I haven’t used GPT-4 for that, but it’s all dependent on the data fed into it. Like if you ask a question about Javascript, there’s loads of that out there for it to look at. But ask it about Delphi, and it’ll be less accurate.
And they’ll both suffer from the same issue, which is when they reach the edge of their “knowledge”, they don’t realise it and output data anyway. They don’t know what they don’t know.
These LLMs generally and GPT-4 in particular really shine if you supply enough and the right context. Give it some code to refactor, to turn hastily slapped together code into idiomatic and well written code, align a code snippet to a different design pattern etc. Platforms like https://phind.com pull in web search results as you interact with them to give you more correct and current information etc.
LLMs are by no means a panacea and have serious limitations, but they are also magic for certain tasks and something I would be very, very sad to miss in my day to day.
they are both shit at adding and subtracting numbers, dates and whatnot… they both cant do basic math unfortunately
It’s a language model, I don’t know why you would expect math. Tell it to output code to perform the math, that’ll work just fine.
Then it should say so instead of attempting and failing at the one thing computers are supposed to be better than us at
Well, if I try to use Photoshop to calculate a polynomial it’s not gonna work all that well either, right tool for the job and all.
The fact that LLMs are terrible at knowing what they don’t know should be well known by now (ironically).
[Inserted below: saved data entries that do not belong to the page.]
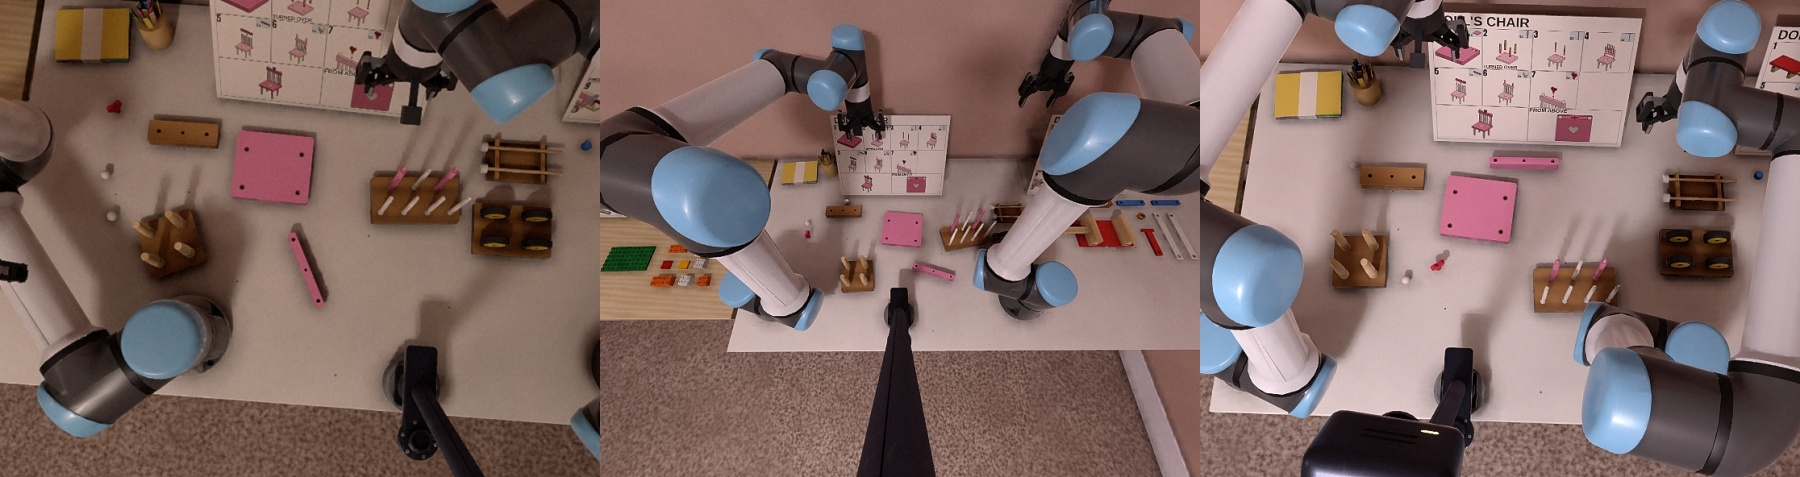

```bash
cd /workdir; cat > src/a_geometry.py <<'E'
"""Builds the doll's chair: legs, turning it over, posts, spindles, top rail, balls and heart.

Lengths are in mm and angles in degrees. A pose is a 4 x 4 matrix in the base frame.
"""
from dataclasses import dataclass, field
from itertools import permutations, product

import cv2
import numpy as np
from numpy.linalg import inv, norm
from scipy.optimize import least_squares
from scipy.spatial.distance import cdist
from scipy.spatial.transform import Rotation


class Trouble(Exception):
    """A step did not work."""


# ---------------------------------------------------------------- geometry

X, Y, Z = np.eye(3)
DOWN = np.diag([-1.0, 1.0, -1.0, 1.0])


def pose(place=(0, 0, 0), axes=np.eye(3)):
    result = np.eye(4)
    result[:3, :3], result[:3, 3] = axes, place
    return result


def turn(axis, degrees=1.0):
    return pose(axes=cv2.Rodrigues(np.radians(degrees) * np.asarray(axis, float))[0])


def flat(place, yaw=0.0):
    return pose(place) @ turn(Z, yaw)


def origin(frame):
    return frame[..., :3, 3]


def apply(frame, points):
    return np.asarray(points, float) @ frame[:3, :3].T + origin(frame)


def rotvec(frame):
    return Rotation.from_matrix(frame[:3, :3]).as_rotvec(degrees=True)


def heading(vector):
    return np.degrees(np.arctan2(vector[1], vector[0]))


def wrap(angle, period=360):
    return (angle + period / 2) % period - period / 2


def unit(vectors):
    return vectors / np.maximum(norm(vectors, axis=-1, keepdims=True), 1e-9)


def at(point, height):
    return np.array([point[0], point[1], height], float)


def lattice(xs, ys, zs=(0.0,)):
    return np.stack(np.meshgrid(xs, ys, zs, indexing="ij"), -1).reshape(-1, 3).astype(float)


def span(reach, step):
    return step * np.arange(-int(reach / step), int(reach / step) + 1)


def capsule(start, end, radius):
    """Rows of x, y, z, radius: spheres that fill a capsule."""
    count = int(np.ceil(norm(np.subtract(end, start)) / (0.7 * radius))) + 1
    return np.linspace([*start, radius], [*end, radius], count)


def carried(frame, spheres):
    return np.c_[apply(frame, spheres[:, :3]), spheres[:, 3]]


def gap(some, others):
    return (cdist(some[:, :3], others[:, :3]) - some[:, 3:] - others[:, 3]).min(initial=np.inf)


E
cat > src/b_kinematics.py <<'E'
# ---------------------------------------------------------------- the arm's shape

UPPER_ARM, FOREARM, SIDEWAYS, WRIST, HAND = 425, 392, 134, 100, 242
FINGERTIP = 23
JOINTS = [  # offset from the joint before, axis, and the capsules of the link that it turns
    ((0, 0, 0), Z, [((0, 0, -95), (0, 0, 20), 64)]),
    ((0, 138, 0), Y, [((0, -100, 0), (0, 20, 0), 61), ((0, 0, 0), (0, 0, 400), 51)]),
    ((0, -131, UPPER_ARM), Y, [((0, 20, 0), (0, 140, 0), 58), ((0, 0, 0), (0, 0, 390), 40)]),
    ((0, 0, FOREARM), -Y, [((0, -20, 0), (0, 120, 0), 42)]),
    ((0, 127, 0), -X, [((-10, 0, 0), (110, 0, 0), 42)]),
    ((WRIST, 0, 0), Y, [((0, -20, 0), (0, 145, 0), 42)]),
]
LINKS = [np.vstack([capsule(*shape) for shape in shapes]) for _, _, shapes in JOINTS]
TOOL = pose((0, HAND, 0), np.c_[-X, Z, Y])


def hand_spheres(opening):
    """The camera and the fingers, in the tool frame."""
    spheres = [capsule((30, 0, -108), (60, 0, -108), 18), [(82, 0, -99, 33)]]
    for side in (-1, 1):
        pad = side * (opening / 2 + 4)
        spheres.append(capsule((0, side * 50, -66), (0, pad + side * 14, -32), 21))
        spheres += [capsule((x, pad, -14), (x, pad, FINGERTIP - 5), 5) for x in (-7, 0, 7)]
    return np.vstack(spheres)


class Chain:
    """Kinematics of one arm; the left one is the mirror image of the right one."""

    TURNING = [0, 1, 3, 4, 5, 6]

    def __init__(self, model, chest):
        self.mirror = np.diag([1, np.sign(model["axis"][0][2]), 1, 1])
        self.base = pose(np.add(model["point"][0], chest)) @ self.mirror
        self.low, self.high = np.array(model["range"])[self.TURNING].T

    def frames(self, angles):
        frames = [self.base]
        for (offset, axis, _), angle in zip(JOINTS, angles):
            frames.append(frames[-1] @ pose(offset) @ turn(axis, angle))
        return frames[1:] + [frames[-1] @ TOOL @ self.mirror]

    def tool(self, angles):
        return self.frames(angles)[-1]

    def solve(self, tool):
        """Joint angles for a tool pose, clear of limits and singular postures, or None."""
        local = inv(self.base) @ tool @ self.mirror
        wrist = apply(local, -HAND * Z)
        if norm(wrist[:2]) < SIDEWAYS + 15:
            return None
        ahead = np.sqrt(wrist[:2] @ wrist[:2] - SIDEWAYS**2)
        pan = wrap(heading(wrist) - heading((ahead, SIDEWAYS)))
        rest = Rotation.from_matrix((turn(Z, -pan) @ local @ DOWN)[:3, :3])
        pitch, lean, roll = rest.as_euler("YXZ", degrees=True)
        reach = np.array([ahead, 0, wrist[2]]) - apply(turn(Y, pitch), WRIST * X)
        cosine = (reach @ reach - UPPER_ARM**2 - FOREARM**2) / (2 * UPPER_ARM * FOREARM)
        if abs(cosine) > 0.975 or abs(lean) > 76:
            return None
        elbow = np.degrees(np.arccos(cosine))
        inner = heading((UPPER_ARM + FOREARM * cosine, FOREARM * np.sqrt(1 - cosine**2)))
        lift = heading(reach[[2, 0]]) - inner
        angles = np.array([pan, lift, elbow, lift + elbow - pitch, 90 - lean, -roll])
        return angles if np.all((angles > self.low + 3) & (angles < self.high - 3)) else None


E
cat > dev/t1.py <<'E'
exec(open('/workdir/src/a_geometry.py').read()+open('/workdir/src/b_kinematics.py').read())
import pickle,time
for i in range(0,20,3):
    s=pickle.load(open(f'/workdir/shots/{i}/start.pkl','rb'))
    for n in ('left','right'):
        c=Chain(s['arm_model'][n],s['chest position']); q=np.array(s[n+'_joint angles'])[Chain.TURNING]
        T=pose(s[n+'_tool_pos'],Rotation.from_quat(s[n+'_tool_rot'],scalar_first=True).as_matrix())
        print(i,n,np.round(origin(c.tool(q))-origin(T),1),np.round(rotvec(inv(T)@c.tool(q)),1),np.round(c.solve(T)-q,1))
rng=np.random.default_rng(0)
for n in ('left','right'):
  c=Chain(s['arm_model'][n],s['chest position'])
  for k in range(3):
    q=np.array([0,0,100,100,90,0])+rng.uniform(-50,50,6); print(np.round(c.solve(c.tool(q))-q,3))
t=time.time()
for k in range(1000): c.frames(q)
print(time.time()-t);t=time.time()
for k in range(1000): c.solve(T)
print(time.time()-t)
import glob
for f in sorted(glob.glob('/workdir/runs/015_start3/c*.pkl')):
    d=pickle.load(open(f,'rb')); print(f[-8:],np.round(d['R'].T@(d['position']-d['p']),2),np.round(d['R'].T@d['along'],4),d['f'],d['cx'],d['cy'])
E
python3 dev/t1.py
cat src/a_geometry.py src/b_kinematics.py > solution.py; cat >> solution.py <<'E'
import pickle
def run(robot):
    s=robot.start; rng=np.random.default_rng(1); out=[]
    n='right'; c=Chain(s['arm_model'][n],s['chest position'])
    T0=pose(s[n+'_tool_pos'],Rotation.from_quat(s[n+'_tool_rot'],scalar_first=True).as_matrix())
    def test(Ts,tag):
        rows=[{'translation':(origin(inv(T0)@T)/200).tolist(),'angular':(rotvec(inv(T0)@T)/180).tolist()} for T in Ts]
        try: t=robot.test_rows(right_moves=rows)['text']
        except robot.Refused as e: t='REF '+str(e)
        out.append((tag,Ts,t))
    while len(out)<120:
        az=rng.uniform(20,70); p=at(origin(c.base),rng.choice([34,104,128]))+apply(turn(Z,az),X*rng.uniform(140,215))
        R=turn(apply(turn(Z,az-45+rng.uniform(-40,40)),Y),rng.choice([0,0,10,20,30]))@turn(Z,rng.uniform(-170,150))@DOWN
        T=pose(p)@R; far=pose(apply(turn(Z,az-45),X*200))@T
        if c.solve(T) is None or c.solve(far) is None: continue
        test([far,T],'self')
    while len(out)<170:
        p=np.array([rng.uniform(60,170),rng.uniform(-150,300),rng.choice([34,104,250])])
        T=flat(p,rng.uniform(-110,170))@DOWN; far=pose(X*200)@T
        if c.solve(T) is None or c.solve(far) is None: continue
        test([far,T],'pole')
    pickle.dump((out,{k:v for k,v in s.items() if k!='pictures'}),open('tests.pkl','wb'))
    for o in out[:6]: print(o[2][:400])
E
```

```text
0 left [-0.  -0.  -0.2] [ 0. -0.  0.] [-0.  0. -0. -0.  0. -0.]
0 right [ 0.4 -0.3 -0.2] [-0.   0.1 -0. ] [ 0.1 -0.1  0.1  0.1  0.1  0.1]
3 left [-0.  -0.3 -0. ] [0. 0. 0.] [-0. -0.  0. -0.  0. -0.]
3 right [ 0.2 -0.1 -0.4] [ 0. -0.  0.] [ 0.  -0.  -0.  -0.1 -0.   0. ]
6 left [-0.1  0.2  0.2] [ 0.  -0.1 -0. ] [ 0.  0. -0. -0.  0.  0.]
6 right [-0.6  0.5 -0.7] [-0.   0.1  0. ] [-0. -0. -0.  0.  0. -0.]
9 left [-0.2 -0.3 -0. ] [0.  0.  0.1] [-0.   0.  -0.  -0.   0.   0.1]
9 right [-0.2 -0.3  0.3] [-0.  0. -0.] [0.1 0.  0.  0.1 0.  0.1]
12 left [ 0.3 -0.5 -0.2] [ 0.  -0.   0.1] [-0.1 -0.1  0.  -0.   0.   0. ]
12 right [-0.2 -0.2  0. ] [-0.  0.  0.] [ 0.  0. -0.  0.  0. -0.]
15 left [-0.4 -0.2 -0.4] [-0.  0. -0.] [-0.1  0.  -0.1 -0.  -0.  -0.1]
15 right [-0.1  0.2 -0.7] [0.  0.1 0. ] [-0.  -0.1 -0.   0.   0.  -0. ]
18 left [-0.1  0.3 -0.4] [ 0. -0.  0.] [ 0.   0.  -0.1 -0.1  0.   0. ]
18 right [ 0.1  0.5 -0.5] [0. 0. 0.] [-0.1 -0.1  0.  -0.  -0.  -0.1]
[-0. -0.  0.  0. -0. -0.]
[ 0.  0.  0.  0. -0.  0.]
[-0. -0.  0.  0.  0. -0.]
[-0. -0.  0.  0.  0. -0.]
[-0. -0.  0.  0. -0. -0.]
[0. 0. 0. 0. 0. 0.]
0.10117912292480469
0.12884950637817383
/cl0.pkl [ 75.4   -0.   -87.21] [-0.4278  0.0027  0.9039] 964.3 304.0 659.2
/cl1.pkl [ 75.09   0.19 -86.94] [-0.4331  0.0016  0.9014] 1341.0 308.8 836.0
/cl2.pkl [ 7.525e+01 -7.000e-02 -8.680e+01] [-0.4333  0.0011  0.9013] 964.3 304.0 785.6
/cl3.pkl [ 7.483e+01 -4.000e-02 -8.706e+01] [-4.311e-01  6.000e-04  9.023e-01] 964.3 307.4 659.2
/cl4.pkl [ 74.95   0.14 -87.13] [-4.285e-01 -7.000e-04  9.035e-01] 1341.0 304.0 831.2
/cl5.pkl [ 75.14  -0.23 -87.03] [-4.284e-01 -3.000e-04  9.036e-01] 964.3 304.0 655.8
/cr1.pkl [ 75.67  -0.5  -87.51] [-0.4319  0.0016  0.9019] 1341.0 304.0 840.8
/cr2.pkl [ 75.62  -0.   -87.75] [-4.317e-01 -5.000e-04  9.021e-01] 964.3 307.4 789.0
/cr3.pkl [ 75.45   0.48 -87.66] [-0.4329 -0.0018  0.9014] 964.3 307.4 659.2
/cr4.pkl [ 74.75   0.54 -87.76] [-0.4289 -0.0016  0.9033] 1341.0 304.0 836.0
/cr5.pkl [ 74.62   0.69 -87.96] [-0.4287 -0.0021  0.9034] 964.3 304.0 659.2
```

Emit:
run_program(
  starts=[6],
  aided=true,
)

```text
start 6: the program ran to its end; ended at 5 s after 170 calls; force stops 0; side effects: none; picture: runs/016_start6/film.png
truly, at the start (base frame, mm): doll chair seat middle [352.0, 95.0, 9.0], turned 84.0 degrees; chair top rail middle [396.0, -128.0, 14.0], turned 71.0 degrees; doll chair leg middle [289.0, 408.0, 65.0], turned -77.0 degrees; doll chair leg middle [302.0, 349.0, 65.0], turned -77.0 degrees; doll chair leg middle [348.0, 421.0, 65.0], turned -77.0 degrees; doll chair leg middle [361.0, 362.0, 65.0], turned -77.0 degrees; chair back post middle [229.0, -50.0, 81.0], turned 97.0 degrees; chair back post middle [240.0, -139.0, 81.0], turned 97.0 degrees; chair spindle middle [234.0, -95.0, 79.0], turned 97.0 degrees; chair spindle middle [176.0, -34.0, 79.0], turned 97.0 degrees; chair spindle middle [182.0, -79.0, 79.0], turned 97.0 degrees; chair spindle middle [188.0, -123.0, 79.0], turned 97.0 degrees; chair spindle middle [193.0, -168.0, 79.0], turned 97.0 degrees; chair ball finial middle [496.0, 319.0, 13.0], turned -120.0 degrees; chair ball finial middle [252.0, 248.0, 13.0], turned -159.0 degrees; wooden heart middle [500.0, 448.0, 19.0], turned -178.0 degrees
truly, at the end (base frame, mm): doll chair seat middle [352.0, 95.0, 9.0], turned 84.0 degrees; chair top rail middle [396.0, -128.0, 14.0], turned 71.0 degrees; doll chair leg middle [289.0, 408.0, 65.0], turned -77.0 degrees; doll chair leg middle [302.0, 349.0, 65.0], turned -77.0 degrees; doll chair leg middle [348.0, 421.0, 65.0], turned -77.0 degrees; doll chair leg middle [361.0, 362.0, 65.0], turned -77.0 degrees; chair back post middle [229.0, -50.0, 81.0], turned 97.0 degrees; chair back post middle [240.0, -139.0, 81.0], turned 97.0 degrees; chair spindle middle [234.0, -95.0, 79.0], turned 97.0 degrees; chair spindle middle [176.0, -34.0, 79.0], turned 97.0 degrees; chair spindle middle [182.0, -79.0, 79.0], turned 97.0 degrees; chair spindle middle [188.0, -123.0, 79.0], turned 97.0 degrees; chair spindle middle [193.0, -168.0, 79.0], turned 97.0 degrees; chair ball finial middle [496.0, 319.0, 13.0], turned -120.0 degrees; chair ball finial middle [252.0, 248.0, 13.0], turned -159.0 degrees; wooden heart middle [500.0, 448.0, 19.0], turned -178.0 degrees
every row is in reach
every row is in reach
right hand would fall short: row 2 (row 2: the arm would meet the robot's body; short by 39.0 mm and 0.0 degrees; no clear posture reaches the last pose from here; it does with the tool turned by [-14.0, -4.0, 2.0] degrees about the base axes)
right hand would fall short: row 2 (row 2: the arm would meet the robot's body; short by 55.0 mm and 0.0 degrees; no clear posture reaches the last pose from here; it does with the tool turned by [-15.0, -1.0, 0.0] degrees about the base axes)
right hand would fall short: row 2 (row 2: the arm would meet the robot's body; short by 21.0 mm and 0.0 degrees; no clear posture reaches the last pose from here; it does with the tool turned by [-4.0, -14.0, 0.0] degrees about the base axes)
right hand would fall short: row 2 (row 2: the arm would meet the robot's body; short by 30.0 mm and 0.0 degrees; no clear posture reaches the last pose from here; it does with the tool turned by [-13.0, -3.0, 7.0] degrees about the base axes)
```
And if Photoshop had a way to ask it for such, it’d be a mistake.
Gpt thinking it knows something and hallucinating is ultimatelya bug, not a feature, no matter what the apologists say
I know. It’s still baffling how much it messes up when adding two numbers.
It’s not baffling at all… It’s a language model, not a math robot. It’s designed to write English sentences, not to solve math problems.
I just asked GPT-4:
> What’s 7 * 8 divided by 10, to the power of 3?
Its reply:
> Let’s break this down step by step:
> First, multiply 7 and 8 to get 56.
> Then, divide 56 by 10 to get 5.6.
> Finally, raise 5.6 to the power of 3 (5.6 * 5.6 * 5.6) to get 175.616.
> So, 7 * 8 divided by 10, to the power of 3 equals 175.616
It’s pretty hit or miss though… I’ve had lots of good calculations with the odd wrong one sprinkled in, making it unreliable for doing maths. Mostly because it presents the result with absolute certainty.
They are mostly large language models , I have trained few smaller models myself, they generally splurt out next word depending on the last word , another thing they are incapable of, is spontaneous generation, they heavily depend on the question , or a preceding string ! But most companies are portraying it as AGI , already !
Well obviously a language model is trained on old data , google has been webscraping the data to provide this!